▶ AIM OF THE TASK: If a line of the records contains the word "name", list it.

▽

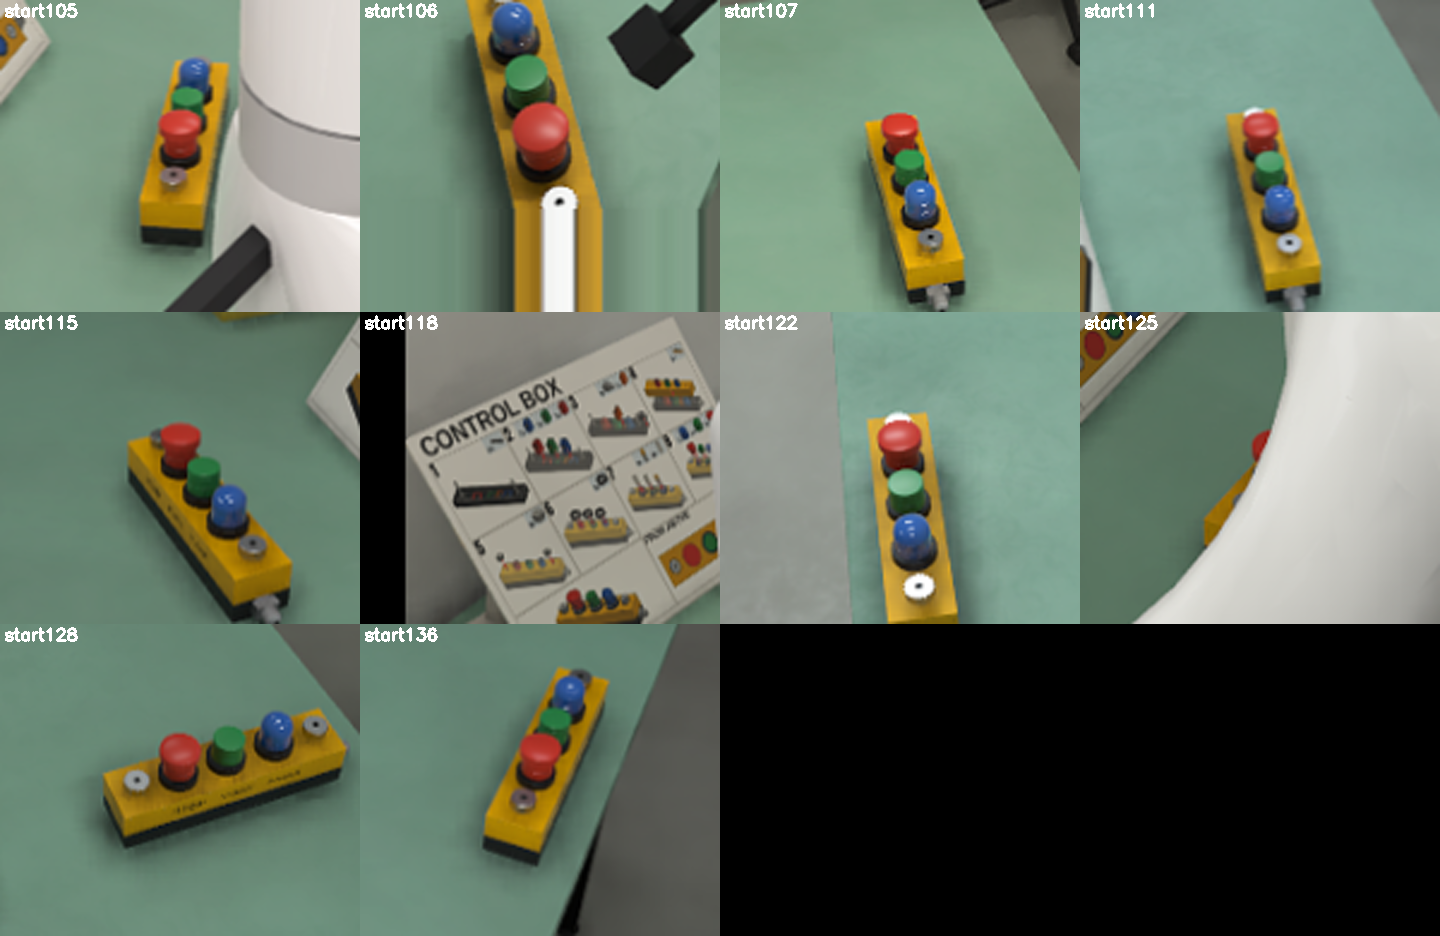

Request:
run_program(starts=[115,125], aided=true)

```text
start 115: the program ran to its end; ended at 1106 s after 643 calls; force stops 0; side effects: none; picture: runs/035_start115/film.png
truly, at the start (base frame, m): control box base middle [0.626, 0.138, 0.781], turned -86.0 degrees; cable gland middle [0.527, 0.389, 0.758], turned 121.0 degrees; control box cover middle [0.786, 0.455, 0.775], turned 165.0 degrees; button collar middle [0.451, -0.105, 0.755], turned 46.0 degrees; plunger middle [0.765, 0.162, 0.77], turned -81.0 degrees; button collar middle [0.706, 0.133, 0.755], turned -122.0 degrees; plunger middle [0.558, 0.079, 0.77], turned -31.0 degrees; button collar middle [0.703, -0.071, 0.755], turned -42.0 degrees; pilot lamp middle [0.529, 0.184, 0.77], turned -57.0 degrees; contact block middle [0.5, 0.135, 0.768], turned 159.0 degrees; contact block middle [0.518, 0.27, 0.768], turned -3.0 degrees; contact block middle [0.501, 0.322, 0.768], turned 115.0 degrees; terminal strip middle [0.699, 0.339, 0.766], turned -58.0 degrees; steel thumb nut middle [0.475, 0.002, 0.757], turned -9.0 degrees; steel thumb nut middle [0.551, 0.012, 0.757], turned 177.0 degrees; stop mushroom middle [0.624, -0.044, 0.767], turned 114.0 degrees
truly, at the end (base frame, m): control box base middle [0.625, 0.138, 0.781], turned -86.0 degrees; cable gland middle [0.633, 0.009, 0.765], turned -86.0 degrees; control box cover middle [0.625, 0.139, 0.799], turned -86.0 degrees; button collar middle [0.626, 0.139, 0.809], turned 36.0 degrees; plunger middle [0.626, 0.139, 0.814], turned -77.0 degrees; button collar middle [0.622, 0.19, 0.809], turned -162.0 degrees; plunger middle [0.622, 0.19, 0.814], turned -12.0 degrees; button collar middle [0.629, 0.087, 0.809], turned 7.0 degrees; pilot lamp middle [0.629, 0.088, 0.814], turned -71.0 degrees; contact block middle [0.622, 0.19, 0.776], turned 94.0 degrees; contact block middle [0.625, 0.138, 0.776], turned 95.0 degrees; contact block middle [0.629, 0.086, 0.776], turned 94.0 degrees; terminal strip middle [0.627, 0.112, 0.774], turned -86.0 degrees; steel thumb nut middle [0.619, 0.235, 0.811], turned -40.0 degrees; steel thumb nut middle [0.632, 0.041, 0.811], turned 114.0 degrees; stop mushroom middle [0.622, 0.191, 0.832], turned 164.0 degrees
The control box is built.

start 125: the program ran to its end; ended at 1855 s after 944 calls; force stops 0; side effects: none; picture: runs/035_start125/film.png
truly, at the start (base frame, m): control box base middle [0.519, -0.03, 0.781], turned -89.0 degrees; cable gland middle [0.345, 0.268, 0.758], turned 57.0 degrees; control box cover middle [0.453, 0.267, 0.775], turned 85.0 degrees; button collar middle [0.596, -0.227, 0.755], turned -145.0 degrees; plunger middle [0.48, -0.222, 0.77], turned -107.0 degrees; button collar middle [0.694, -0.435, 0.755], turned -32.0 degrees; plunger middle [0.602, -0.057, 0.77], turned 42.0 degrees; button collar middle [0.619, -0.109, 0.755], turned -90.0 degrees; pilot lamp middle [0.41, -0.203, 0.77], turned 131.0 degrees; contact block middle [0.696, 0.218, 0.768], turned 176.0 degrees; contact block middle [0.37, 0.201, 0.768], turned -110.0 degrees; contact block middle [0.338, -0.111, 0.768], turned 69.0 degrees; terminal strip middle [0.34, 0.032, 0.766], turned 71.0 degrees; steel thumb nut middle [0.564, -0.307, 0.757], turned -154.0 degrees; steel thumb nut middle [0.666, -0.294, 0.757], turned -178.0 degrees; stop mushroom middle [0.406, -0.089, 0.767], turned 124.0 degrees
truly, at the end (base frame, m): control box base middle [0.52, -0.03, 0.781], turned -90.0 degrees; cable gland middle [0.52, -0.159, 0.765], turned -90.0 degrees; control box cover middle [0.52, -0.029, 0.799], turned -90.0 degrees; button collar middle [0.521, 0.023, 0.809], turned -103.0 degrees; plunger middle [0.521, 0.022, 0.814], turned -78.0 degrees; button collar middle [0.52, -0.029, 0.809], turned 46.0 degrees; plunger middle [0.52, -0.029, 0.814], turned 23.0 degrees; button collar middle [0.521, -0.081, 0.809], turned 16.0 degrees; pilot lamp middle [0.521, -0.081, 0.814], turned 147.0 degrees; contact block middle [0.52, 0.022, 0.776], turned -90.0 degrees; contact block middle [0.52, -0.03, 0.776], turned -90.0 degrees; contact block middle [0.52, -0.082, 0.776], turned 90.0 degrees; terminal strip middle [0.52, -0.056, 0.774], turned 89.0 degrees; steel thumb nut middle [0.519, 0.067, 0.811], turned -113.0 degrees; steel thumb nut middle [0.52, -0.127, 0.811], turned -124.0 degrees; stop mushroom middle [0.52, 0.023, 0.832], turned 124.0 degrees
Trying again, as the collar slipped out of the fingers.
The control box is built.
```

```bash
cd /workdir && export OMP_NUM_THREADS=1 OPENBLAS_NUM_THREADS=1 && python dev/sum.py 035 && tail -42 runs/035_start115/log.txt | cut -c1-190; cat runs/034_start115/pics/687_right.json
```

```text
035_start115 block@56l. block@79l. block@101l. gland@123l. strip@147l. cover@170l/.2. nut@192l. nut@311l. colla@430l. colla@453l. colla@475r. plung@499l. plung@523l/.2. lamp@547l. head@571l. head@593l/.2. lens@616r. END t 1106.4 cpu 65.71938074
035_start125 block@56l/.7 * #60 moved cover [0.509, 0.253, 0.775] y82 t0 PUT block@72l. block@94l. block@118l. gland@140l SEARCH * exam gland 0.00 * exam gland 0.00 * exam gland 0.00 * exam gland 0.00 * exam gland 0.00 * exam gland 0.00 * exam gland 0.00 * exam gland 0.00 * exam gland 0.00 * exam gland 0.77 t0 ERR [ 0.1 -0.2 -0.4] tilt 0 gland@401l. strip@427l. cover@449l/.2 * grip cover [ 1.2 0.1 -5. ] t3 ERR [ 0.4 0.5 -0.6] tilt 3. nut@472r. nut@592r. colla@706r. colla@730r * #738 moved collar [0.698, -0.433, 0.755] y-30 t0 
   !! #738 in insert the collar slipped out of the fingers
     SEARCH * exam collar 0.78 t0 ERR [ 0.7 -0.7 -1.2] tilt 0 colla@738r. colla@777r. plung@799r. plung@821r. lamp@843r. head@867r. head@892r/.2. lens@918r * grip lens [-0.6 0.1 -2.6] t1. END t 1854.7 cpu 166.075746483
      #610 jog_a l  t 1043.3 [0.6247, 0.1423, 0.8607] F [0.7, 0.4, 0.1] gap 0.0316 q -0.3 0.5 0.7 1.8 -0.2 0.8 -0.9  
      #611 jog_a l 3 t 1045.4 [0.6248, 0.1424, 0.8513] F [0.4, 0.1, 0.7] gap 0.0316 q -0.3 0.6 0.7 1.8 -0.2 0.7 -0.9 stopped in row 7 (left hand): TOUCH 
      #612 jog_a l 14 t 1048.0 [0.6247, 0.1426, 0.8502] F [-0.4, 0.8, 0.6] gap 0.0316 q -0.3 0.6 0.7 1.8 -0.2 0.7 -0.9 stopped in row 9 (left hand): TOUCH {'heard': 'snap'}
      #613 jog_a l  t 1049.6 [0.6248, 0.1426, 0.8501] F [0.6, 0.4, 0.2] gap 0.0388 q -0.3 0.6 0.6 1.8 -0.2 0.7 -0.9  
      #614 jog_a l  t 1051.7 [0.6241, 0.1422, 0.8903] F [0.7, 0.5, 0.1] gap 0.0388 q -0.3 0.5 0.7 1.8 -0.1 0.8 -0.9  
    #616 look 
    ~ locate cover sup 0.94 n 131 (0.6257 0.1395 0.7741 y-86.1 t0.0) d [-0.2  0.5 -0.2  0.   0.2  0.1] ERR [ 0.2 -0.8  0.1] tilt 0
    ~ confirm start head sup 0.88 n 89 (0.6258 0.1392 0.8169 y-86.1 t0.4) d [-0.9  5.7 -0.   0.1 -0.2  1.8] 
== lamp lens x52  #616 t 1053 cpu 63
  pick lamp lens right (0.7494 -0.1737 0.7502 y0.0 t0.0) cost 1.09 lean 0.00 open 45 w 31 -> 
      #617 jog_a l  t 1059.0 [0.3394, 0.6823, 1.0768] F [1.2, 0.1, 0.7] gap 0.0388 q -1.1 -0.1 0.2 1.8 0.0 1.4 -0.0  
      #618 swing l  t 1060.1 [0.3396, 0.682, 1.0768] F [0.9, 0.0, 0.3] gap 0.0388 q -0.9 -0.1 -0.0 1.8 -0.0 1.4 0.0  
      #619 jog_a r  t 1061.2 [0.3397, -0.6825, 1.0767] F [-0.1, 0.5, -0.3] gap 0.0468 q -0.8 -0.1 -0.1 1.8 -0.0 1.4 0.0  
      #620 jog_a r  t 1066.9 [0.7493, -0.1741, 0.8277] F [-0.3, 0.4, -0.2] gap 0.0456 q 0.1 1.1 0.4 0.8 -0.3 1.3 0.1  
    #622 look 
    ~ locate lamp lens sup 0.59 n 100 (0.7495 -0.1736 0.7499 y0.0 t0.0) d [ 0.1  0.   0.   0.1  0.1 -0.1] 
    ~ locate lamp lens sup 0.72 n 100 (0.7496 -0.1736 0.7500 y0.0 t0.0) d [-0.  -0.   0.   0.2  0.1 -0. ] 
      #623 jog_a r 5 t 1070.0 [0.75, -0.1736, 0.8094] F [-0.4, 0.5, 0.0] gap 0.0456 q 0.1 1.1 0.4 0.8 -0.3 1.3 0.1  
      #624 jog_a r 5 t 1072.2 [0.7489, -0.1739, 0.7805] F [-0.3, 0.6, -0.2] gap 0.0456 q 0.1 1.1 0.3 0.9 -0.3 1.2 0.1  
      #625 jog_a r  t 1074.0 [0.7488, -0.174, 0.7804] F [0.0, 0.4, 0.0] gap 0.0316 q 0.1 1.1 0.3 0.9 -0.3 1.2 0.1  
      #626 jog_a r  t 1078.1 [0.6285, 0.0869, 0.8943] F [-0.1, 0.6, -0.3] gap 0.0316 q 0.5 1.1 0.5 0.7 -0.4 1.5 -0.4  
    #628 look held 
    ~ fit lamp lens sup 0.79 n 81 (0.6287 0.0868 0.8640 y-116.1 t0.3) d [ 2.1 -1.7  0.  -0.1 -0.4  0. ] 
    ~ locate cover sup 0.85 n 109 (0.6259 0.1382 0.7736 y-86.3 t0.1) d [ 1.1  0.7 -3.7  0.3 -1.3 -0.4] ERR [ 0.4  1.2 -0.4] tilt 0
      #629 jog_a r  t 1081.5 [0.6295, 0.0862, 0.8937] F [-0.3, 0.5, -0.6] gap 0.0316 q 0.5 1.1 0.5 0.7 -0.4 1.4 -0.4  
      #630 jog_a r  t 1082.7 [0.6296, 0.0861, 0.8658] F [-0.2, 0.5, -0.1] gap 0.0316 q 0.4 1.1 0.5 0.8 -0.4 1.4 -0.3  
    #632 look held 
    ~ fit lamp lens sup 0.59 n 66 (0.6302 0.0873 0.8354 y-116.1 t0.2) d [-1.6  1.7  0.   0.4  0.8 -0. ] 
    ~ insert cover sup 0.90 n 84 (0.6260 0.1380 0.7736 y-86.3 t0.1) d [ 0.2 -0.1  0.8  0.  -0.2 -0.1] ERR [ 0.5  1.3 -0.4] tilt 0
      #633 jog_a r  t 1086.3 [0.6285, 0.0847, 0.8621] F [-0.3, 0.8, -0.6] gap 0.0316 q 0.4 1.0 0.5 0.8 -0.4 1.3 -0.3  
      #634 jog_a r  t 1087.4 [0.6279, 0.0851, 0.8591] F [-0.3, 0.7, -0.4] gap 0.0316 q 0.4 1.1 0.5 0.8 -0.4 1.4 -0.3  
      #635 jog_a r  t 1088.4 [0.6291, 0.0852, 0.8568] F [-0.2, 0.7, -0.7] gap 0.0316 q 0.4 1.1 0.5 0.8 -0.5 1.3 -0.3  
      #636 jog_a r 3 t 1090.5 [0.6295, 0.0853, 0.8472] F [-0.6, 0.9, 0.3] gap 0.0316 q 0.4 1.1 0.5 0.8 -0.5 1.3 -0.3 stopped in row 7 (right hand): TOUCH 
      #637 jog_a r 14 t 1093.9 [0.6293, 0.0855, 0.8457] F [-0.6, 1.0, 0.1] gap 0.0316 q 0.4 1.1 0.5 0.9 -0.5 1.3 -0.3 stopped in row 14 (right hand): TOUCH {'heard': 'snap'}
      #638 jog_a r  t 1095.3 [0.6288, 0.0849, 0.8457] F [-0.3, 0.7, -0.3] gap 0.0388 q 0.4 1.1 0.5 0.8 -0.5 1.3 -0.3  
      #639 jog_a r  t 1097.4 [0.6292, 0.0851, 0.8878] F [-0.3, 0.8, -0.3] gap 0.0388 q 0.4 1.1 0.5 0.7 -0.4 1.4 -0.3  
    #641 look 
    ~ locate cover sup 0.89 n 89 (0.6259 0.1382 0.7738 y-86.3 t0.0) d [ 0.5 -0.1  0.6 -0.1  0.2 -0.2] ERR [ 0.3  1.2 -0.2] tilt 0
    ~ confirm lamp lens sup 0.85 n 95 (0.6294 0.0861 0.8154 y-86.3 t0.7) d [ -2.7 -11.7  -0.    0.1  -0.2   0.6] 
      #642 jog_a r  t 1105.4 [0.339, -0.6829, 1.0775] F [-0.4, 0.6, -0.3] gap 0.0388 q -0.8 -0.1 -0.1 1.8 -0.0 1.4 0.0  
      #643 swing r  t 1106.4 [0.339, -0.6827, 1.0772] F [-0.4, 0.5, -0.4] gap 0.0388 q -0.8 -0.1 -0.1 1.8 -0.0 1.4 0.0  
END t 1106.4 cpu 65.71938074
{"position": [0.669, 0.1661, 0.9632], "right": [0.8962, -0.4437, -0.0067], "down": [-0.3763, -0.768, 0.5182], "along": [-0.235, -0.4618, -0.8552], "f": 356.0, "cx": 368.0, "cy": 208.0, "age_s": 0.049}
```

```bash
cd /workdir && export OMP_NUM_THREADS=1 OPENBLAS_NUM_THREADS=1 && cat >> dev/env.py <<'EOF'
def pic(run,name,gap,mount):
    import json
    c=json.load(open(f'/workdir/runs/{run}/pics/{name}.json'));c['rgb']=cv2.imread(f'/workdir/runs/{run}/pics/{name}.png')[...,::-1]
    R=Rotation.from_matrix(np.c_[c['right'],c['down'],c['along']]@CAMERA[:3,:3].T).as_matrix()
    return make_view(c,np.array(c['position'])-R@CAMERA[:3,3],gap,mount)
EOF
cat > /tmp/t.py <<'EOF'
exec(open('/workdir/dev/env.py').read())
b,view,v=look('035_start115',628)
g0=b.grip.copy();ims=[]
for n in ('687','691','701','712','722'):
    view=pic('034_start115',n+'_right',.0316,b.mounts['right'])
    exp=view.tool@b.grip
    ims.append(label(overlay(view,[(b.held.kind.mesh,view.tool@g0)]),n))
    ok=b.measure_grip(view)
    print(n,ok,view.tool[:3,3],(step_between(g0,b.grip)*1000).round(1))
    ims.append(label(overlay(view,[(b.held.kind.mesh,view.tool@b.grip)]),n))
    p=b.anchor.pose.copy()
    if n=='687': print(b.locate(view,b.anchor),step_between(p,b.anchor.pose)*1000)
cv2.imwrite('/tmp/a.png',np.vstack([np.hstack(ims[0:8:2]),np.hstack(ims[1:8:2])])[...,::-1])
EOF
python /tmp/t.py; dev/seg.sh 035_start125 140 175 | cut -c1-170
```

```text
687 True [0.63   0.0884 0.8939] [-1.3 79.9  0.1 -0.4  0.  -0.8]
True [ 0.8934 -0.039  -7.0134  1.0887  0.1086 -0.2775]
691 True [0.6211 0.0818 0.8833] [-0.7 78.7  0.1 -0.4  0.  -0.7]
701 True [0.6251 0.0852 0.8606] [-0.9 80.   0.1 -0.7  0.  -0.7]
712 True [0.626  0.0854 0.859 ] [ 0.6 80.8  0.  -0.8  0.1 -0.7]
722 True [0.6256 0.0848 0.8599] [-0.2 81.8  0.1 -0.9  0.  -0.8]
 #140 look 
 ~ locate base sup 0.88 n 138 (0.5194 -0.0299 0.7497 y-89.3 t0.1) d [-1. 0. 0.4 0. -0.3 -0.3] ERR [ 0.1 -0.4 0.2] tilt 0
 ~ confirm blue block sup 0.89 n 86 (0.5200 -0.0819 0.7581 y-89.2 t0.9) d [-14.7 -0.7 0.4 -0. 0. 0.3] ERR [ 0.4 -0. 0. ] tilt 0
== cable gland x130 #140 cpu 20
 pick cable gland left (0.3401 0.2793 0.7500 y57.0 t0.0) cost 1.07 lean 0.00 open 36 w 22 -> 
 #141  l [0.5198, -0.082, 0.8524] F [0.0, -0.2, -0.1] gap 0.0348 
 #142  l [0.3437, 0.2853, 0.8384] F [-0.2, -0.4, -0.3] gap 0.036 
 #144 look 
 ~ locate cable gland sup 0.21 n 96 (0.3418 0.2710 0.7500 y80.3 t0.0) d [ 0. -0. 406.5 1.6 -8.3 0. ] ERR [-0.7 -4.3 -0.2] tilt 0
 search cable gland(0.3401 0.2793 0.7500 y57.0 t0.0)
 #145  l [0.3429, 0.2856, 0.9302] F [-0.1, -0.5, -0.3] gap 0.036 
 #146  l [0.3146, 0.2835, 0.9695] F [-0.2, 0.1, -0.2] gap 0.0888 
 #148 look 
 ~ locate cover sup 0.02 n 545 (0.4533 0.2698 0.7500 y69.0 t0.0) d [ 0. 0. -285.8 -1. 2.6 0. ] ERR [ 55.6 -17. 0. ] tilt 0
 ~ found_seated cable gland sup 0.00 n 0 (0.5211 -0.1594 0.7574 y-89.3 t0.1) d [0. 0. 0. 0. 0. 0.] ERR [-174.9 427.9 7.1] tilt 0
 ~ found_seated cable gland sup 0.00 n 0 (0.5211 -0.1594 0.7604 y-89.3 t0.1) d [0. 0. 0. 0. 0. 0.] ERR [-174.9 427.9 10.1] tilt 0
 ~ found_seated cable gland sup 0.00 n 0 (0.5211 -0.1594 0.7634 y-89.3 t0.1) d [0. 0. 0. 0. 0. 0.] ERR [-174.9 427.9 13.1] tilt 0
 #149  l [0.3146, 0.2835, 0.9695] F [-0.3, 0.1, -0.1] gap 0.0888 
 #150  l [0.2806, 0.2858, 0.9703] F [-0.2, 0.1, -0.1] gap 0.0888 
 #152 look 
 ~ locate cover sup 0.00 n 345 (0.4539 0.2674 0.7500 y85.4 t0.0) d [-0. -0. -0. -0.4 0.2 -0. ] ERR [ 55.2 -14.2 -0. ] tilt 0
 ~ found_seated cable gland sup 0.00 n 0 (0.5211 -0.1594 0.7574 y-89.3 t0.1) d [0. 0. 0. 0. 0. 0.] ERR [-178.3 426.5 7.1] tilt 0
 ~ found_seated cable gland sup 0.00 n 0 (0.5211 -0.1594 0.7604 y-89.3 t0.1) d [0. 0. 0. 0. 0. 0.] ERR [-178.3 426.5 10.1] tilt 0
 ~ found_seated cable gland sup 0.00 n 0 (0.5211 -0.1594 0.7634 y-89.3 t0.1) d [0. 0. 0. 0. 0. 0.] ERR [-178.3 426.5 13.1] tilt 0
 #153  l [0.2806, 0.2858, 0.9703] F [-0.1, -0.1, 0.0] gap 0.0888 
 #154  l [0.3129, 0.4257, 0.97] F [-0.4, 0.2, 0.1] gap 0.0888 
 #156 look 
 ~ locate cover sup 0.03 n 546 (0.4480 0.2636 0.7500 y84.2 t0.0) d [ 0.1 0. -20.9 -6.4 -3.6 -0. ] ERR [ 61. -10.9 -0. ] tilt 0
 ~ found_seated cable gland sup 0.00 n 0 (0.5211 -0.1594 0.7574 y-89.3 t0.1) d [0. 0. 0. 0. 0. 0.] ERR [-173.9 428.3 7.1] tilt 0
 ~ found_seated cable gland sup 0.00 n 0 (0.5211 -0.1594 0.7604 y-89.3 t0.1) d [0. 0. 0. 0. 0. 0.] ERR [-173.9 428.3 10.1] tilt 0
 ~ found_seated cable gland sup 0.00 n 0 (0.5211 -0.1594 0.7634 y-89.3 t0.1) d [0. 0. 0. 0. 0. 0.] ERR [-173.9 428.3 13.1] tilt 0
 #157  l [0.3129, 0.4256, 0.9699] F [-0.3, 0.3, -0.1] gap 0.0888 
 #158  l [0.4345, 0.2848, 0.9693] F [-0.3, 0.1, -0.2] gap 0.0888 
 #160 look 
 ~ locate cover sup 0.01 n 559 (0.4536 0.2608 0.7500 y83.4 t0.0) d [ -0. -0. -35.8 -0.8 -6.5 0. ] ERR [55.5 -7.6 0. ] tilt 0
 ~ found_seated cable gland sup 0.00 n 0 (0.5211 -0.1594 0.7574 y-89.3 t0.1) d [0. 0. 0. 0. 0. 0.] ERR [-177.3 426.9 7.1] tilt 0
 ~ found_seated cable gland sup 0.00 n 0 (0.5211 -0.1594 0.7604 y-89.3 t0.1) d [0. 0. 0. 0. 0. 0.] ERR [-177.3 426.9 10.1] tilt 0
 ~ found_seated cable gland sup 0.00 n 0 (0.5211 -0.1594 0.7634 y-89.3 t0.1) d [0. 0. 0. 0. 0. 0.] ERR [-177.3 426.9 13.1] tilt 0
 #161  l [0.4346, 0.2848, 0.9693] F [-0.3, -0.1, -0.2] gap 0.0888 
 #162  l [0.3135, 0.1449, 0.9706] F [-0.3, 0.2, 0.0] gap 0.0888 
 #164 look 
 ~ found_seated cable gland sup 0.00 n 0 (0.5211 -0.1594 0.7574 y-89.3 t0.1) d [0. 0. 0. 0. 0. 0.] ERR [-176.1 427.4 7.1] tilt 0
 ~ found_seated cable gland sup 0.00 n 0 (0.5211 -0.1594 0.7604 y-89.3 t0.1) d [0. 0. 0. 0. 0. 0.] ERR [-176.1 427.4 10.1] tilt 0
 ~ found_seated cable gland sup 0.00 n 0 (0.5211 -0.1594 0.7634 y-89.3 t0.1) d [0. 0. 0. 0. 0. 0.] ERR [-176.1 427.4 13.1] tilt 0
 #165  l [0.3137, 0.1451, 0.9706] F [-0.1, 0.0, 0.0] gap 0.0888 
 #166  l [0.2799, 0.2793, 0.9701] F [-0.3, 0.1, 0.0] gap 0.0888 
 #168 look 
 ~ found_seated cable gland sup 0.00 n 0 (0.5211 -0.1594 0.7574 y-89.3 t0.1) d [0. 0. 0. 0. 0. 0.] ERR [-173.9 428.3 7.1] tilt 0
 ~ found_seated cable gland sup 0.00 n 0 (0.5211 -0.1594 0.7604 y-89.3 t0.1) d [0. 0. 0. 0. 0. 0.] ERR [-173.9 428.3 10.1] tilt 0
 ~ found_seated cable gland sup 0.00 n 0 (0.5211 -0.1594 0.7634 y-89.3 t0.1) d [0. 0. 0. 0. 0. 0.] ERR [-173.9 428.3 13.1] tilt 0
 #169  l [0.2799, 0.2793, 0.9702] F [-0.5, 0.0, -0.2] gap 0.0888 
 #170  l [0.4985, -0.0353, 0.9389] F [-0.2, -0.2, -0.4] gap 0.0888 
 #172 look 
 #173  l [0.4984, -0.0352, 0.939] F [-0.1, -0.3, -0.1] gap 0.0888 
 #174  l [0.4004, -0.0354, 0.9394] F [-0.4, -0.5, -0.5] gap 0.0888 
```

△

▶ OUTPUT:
def pic(run,name,gap,mount):
    c=json.load(open(f'/workdir/runs/{run}/pics/{name}.json'));c['rgb']=cv2.imread(f'/workdir/runs/{run}/pics/{name}.png')[...,::-1]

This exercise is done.